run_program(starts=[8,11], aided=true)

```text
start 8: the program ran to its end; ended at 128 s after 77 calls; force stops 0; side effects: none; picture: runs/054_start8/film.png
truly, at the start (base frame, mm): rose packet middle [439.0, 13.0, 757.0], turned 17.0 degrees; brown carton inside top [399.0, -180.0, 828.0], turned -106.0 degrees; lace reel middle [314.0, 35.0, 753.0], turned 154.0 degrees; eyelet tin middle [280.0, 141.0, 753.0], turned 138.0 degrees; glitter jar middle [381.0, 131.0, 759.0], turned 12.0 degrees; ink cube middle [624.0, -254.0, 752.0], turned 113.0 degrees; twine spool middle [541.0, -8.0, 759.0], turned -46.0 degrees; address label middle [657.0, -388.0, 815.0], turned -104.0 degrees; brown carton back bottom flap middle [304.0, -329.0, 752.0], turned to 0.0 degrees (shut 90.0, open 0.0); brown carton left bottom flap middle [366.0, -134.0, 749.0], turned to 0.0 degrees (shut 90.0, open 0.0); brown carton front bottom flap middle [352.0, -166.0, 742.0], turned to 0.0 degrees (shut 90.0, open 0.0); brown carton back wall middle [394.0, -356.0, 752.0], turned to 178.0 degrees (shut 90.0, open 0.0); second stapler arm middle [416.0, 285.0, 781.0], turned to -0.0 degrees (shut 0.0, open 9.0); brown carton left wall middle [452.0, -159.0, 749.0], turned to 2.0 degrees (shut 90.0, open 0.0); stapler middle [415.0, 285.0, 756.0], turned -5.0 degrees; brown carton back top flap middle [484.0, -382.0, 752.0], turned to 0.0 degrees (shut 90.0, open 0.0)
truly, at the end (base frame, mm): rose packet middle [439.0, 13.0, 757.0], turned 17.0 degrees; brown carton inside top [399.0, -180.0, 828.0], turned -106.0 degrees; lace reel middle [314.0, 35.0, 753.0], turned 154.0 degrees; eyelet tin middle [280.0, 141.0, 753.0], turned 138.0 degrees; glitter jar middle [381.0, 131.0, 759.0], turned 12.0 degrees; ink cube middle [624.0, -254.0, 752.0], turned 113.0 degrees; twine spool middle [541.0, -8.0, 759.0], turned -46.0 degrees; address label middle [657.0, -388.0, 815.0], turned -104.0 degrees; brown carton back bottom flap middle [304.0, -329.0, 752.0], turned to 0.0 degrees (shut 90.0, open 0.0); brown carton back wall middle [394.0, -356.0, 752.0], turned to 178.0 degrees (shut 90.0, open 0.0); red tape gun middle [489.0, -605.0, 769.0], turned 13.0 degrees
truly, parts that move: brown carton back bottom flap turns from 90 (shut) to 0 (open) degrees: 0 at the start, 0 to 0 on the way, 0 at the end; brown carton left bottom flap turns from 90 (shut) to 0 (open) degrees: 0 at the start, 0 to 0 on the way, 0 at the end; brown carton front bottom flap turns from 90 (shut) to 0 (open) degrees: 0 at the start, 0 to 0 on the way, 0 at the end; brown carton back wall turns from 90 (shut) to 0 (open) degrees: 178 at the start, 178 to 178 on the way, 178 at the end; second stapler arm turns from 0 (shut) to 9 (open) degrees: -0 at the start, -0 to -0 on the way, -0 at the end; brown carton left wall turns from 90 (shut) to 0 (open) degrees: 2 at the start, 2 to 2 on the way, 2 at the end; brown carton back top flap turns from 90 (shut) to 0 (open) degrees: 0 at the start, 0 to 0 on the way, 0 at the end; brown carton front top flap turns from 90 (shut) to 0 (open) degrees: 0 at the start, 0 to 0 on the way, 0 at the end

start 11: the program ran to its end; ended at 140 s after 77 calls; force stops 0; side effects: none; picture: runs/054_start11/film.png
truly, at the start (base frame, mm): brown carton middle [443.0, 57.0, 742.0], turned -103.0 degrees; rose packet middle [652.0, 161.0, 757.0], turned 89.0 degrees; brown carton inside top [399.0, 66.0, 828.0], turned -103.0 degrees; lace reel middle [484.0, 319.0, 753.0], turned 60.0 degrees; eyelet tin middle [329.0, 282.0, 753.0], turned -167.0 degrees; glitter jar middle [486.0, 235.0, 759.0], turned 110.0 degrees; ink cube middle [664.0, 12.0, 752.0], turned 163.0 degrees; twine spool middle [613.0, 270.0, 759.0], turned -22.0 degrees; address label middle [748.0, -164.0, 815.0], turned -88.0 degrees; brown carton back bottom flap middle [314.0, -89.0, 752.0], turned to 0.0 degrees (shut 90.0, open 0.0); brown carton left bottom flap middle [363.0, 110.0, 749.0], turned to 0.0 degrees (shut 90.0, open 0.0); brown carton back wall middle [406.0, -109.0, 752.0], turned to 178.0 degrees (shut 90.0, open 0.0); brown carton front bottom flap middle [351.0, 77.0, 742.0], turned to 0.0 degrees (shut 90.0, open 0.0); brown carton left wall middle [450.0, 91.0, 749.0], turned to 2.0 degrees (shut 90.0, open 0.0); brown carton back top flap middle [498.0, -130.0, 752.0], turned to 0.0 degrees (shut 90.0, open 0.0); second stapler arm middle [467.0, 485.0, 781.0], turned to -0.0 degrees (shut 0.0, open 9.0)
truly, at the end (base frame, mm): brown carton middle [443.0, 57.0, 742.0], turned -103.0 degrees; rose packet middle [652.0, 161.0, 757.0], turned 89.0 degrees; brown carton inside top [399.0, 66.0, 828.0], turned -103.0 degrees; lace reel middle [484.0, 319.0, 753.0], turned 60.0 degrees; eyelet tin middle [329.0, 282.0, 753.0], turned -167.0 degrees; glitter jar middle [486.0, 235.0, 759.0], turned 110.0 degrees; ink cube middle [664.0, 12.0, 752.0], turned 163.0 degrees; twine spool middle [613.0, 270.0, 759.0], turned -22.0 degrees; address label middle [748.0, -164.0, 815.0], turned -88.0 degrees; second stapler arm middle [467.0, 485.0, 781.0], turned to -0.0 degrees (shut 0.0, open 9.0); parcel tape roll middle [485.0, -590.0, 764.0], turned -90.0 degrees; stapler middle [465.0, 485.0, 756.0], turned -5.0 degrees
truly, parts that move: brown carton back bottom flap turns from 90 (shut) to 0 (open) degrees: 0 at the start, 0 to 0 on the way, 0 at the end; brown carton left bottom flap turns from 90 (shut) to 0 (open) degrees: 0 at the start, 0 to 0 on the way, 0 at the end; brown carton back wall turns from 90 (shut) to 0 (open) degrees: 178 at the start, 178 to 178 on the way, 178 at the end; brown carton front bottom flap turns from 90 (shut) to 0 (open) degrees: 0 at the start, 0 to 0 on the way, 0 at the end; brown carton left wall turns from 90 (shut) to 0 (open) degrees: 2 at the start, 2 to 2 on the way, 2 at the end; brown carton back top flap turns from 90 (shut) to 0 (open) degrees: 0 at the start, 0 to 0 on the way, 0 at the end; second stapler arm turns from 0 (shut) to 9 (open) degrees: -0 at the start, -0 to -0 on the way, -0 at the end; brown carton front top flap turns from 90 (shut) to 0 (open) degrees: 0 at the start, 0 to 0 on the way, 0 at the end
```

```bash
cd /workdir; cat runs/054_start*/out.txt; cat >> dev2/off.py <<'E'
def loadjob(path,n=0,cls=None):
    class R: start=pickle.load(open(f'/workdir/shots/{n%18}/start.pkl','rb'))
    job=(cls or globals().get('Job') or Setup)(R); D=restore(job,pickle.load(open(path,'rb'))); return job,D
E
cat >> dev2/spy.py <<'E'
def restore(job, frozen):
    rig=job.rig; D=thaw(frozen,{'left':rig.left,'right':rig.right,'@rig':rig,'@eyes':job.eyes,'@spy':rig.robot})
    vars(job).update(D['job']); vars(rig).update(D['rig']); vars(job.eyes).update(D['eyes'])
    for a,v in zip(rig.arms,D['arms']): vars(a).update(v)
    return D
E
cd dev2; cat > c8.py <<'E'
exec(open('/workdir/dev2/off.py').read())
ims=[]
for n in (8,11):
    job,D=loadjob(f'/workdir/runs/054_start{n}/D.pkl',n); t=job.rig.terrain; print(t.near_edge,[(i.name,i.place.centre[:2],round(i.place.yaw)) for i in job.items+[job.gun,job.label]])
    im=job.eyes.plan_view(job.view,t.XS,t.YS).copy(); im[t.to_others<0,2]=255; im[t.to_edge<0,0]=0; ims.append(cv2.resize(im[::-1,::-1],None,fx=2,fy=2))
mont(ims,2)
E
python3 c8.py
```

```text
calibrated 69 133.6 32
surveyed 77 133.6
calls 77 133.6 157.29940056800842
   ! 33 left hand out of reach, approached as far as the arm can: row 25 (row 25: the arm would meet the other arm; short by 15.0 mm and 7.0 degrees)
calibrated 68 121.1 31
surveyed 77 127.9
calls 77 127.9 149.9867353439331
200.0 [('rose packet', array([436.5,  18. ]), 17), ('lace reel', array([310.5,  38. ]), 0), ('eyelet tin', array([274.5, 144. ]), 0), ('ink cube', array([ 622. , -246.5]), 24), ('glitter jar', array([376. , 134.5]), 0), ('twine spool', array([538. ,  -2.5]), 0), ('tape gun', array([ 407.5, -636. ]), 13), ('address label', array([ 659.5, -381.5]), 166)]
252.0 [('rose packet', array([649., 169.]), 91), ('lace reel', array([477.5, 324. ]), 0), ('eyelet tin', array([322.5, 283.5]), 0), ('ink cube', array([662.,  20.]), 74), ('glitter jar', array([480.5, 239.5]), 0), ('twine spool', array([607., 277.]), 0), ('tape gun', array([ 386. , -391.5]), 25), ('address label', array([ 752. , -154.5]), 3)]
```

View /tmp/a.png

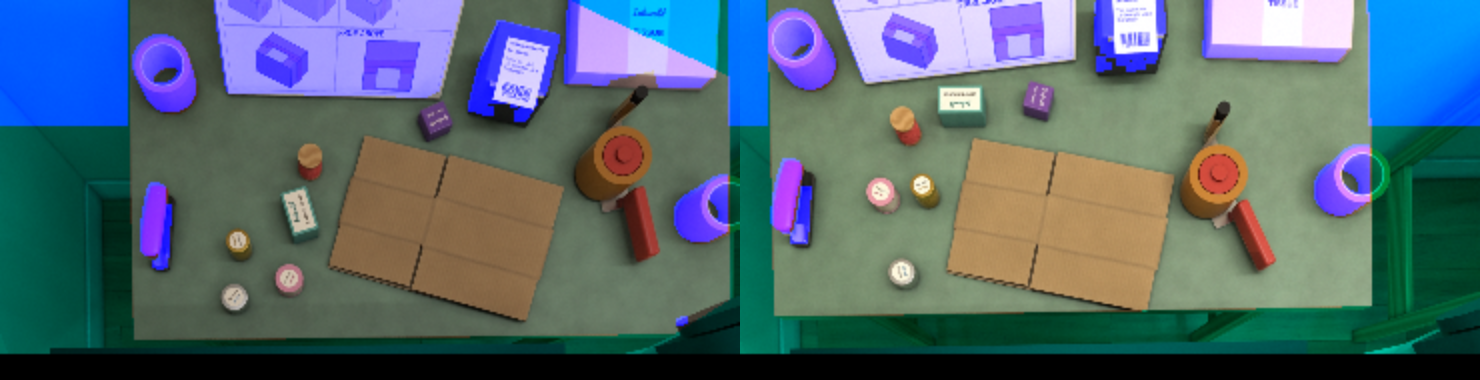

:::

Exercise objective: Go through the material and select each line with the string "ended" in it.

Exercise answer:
start 8: the program ran to its end; ended at 128 s after 77 calls; force stops 0; side effects: none; picture: runs/054_start8/film.png
start 11: the program ran to its end; ended at 140 s after 77 calls; force stops 0; side effects: none; picture: runs/054_start11/film.png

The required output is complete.